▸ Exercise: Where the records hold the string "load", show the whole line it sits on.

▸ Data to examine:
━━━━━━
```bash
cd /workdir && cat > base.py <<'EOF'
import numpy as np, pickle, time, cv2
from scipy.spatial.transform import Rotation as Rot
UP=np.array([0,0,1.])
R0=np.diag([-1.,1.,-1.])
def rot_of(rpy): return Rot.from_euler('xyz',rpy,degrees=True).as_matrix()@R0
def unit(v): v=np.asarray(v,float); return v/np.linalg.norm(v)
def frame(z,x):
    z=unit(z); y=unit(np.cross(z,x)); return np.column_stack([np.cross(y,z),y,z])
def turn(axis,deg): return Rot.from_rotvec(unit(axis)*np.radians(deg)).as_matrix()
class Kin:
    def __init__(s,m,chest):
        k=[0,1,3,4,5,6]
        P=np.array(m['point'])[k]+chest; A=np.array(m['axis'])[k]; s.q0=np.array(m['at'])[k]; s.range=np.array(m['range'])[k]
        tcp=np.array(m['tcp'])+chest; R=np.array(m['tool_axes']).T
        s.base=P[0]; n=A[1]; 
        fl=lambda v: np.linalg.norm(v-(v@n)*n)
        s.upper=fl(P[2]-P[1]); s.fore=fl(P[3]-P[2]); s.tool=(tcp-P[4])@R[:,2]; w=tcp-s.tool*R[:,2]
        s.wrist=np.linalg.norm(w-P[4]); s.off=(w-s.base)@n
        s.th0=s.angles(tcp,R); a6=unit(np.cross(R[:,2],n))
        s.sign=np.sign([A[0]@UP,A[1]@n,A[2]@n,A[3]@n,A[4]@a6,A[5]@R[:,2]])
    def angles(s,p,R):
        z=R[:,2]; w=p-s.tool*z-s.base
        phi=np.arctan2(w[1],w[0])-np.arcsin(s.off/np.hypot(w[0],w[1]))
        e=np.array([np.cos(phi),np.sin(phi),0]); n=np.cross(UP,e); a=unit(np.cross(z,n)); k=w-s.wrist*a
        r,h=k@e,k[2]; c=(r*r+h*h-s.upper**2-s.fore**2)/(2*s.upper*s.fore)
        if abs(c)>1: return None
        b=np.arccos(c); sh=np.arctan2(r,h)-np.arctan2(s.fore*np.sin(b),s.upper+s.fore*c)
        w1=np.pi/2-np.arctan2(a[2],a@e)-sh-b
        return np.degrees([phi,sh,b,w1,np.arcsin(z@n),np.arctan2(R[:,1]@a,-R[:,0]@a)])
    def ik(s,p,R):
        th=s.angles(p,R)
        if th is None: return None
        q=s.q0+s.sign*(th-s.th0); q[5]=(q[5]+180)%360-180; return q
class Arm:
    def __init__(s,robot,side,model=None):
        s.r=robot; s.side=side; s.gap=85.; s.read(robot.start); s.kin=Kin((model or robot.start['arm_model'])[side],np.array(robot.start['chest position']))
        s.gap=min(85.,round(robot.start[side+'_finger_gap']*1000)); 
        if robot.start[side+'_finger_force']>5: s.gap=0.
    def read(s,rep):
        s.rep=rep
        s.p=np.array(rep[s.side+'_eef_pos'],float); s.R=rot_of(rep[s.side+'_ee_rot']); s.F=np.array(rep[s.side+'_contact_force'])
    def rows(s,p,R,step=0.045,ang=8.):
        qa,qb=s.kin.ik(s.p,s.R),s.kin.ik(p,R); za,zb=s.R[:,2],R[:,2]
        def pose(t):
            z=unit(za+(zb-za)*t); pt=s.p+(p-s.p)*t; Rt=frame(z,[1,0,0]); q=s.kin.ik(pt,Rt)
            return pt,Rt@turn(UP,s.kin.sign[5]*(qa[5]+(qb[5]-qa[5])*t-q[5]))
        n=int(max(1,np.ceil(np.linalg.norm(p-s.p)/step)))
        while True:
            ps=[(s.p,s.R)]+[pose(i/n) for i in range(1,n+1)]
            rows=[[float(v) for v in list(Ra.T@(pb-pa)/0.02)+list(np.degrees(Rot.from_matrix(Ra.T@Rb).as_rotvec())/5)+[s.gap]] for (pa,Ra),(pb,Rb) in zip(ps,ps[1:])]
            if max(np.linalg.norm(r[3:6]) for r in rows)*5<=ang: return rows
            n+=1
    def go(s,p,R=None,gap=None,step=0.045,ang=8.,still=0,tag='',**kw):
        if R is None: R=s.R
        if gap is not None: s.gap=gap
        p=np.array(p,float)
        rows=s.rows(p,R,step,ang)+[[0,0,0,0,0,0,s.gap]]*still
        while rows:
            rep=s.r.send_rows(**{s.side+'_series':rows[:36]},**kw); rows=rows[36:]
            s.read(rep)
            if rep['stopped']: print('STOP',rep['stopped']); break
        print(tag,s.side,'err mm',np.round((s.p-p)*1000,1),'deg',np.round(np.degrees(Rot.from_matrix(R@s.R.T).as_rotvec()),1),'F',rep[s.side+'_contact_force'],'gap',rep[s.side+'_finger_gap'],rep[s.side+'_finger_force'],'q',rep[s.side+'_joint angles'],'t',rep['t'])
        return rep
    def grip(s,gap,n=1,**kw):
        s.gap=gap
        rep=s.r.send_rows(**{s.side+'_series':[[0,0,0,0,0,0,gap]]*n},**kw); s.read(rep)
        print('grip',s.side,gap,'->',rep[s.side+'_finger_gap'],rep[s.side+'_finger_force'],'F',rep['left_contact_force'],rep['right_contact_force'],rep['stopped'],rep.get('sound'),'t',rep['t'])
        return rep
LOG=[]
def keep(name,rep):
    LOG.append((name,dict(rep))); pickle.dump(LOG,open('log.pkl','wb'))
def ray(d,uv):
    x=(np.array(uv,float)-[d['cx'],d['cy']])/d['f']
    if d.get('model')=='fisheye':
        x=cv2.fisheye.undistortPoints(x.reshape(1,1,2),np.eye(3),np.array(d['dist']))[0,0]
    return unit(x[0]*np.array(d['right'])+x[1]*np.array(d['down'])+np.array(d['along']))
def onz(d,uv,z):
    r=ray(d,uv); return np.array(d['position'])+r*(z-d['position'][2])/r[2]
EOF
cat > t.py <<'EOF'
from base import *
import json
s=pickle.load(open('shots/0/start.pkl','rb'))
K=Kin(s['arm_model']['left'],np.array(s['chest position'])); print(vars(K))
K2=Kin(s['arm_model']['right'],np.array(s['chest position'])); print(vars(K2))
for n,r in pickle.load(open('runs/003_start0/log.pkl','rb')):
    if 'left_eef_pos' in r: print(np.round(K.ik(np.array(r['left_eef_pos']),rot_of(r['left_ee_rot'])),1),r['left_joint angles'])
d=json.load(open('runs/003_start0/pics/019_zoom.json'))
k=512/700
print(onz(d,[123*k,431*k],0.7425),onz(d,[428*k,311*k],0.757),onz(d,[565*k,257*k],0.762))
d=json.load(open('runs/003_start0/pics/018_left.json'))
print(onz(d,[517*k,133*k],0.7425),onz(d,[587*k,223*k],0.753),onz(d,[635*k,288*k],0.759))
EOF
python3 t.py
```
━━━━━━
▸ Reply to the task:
s=pickle.load(open('shots/0/start.pkl','rb'))
for n,r in pickle.load(open('runs/003_start0/log.pkl','rb')):
d=json.load(open('runs/003_start0/pics/019_zoom.json'))
d=json.load(open('runs/003_start0/pics/018_left.json'))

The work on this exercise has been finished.